Datenspeicherung. Zur sinnvollen Nutzung von Daten gehört auch ihre Speicherung. Das kann aber durchaus Risiken bergen. Der Landwirt sollte immer die Datenhoheit für seine betrieblichen Daten besitzen. Ihre Sicherung sollte auf mehreren, physikalisch getrennten Speichern erfolgen, damit sie bei einem Geräteausfall aus einer anderen Quelle wiederhergestellt werden können. Datensicherungen sollten in regelmäßigen Abständen durchgeführt werden.
Cloudbasierte Datenplattformen werden häufig von den Melktechnik-Herstellern angeboten (s. Kasten). Ihr Vorteil ist der mögliche Zugriff auf die Daten von unterschiedlichen Standorten aus bei ihrer gleichzeitigen Absicherung. Einmal erfasste und überlassene Daten gehen in den Besitz des neuen Datenhalters, also des Plattformbetreibers, über. Um die einzeltierbezogenen Sensordaten dem entsprechenden Tier zuordnen zu können, muss das Tier eindeutig erkannt werden.
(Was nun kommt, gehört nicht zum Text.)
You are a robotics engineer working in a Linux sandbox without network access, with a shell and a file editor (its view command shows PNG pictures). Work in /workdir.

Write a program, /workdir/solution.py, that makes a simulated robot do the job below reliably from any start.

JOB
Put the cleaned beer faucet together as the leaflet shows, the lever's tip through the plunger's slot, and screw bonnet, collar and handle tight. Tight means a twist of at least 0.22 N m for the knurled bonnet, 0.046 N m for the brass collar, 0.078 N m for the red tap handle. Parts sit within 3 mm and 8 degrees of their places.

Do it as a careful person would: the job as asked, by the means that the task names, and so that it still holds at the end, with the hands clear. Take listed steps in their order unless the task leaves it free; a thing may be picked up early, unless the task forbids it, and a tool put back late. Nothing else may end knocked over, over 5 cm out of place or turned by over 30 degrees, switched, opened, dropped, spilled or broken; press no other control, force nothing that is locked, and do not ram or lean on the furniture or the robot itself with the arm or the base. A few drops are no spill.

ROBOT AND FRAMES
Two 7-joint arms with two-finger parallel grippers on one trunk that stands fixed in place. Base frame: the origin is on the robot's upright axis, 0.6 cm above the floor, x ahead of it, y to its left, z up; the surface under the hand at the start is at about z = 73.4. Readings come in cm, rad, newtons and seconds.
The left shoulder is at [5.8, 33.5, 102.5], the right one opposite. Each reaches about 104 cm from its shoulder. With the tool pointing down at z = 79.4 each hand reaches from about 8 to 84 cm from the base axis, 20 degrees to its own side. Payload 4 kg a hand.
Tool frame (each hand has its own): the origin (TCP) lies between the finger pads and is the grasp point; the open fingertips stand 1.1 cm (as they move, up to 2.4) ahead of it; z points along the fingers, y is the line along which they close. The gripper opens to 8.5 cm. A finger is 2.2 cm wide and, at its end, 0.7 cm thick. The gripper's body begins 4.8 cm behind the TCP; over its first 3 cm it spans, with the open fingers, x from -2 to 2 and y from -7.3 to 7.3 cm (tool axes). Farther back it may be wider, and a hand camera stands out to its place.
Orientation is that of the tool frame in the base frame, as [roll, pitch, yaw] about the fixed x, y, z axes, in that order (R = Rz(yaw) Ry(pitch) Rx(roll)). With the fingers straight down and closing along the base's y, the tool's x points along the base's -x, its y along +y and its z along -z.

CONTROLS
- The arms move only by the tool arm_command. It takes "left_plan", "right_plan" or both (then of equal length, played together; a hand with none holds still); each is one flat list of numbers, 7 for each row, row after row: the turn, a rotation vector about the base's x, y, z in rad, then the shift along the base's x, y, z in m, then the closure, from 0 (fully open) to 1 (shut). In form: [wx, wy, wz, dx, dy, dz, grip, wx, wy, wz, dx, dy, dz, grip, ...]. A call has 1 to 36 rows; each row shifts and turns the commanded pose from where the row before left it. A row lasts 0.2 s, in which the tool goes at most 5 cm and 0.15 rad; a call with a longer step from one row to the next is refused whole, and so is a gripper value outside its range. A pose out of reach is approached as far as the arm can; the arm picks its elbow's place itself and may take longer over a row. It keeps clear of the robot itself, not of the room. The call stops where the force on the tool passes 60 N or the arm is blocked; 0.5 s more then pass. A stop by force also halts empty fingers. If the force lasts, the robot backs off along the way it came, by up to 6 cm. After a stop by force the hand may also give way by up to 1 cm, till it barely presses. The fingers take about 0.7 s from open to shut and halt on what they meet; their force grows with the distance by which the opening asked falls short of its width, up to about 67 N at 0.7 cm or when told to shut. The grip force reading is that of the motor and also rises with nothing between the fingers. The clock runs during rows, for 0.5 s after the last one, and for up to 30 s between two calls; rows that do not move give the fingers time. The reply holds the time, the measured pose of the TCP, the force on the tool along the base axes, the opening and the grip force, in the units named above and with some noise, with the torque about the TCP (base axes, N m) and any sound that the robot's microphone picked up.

Eine Datenbank für Sensorsysteme
DeLaval. Digitale Landwirtschaft integriert intelligente, nachhaltige Arbeitsweisen und fördert die Vernetzung sowie Effizienz- und Produktivitätssteigerungen durch datengesteuerte Erkenntnisse. Digitale Werkzeuge wie DeLaval Plus sind darauf ausgelegt, Daten in verwertbare Erkenntnisse umzuwandeln:
- Bei der Verhaltensanalyse überwachen Ohrmarkensensoren zusammen mit Künstlicher Intelligenz das Verhalten und die Gesundheit jeder Kuh in Echtzeit. Sie verfolgen die Aktivität, das Wiederkäuen und die Fressgewohnheiten, um Gesundheitsprobleme frühzeitig zu erkennen. Diese Daten helfen auch bei der Optimierung von Fütterungspraktiken und der Verbesserung des Herdenmanagements. Darüber hinaus identifiziert das System mithilfe von Künstlicher Intelligenz brünstige Kühe und empfiehlt den optimalen Zeitpunkt für die Besamung. Es ermöglicht eine genaue Echtzeitortung der Kühe im Stall. Die Überwachung des Aufenthaltsortes rund um die Uhr ermöglicht die Analyse der Zeit, die Kühe in den verschiedenen Stallbereichen verbringen, und erleichtert so das Erkennen von Veränderungen in ihrem normalen Tagesablauf.
- Datenanalysen mithilfe des KI-Modells DeepBlue, um Empfehlungen auf der Grundlage aktueller und historischer Daten zu geben. Sie helfen dem Landwirt, die bisherige Leistung zu verstehen und Möglichkeiten zur Verbesserung zu erkennen. Wer mit dem Melksystem »VMS™ V310« arbeitet, kann zudem auf die Anwendung »Reproduktionsleistung RePro« zugreifen. Damit wird der Progesteronspiegel in der Milch aufgezeichnet.
- Mit Prognosen zur künftigen Tiergesundheit und Betriebsleistung unterstützt das System den Milchviehhalter bei der Planung und Verbesserung des Melkens, der Fütterung und des gesamten Managements. Dazu gehört auch die Anwendung »Krankheitsrisiko«, die mithilfe Künstlicher Intelligenz frühe Anzeichen von Krankheiten wie Mastitis oder Ketose erkennt, eine rechtzeitige Behandlung ermöglicht und potentielle Verluste reduziert.